Ce Charlatan qui prétendait qu'un âne
Qu'il instruirait à sa façon,
Porterait un jour la soutane
Et deviendrait un Cicéron,
Si, pour lui bien fourrer ce savoir dans la tête,
On voulait lui donner dix ans,
C'est-à-dire à peu près le temps
Qu'emploie un écolier pour rester toujours bête;
Qui. consentait d'être mis au gibet
Si, pour l'époque définie,
Il n'avait pas transformé son sujet;
Ce charlatan connaissait bien la vie :
Comment compter sur dix ans d'existence,
Quand on ne peut compter sur un instant?
Qu'on soit dès lors, s'il se peut, bien mangeant,
C'est un détail; mais la prudence
Conseille d'être bien vivant,
Afin d'être toujours prêt à plier bagage
Quand il faudra partir pour l'éternel voyage.

Les charlatans, à qui la graine de niais
Sert d'aliment et de pâture.
Sont aujourd'hui plus nombreux que jamais.
Il en est de toute nature :
D'abord, les charlatans de la littérature;
Les uns très malhonnêtement
Trempant leur plume dans l'ordure,
Dans le mensonge et l'imposture,
Pour composer d'affreux poisons;
D'autres, gonflant de grands ballons
Qui retombent bientôt à terre
Et sont crevés au bout de quelques bonds;
D'autres faisant mousser le savon littéraire
Pour en tirer, comme de grands enfants,
Des bulles qu'emportent les vents;
Les charlatans de la critique,
Qui consacrent leur rhétorique
A faire croire au public ingénu
Qu'ils connaissent un art qu'ils n'ont jamais connu ;
Qui s'embrouillent sur l'esthétique,
Jugent tout sans critérium,
Et quand une mouche les pique,
Ne savent plus garder le décorum;
Les charlatans de la bazoche,
Qui sont toujours très-convaincus
De l'innocence et des vertus
Des drôles à qui l'on reproche
D'avoir cent fois rempli leur poche
Au détriment d'hurluberlus;
Les charlatans de la finance,
Subtils prestidigitateurs,
Qui jettent de la poudre aux yeux des spectateurs,
Et font si bien qu'on va de confiance
Verser sa bourse dans les leurs ;
Les charlatans, secte plus empirique
De la science économique;
Adorateurs du dieu Crédit,
Qui disent qu'on a tout profit,
Au lieu de s'acquitter des dettes déjà faites,
A faire de nouvelles dettes,
Et qu'en se ruinant un État s'enrichit;
Les charlatans, du faux libéralisme,
Qui, trahissant la liberté,
Nous mènent droit au despotisme,
Grâce aux flonflons de ceux du journalisme,
. Qui, se vendant sans dignité,
Transformant leur plume en lardoire,
Dénaturant les faits, faisant mentir l'histoire,
Assassinent la vérité ;
. Les charlatans du républicanisme,
Qui rêvent de remaniement,
Et font consister l'organisme
D'un bon gouvernement
A retourner le mécanisme,
Le dessous par dessus, pour tout redressement,
Et le derrière par devant.
Il en est qui prônent de vieux systèmes,
Qu'ils habillent en nouveautés :
Systèmes que l'Indien a jadis inventés,
Et sur lesquels les Grecs ont penché leurs fronts blêmes ;
Systèmes à dormir debout,
Où sans façon l'homme se déifie,
Où l'univers à Dieu s'identifie,
Tous deux ne formant qu'un seul tout : ;
Ce sont les charlatans de la philosophie.

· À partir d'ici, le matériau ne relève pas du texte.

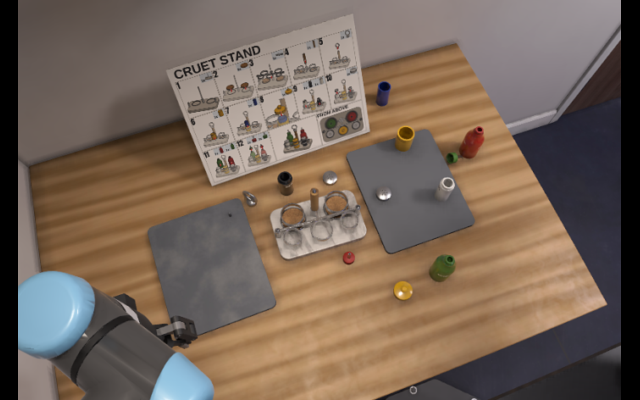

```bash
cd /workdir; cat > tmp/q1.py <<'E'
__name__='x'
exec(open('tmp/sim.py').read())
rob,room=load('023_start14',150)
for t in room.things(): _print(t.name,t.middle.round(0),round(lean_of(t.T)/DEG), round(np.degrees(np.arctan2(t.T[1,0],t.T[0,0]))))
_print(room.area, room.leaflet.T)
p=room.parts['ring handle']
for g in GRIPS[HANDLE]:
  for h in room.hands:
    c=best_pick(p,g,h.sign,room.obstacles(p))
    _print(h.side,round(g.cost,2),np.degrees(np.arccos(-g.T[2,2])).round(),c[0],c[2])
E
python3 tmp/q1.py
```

Les charlatans ! eux seuls sont en progrès;
Eux seuls ont du succès.



Oh, une fable politique. Rien n'est plus plaisant que d'entendre un curé nous parler politique. Il me fait penser à ces toutologues modernes que l'on invite pour leur demander leur avis sur tous les sujets du moment, qu'ils feignent de tous maîtriser.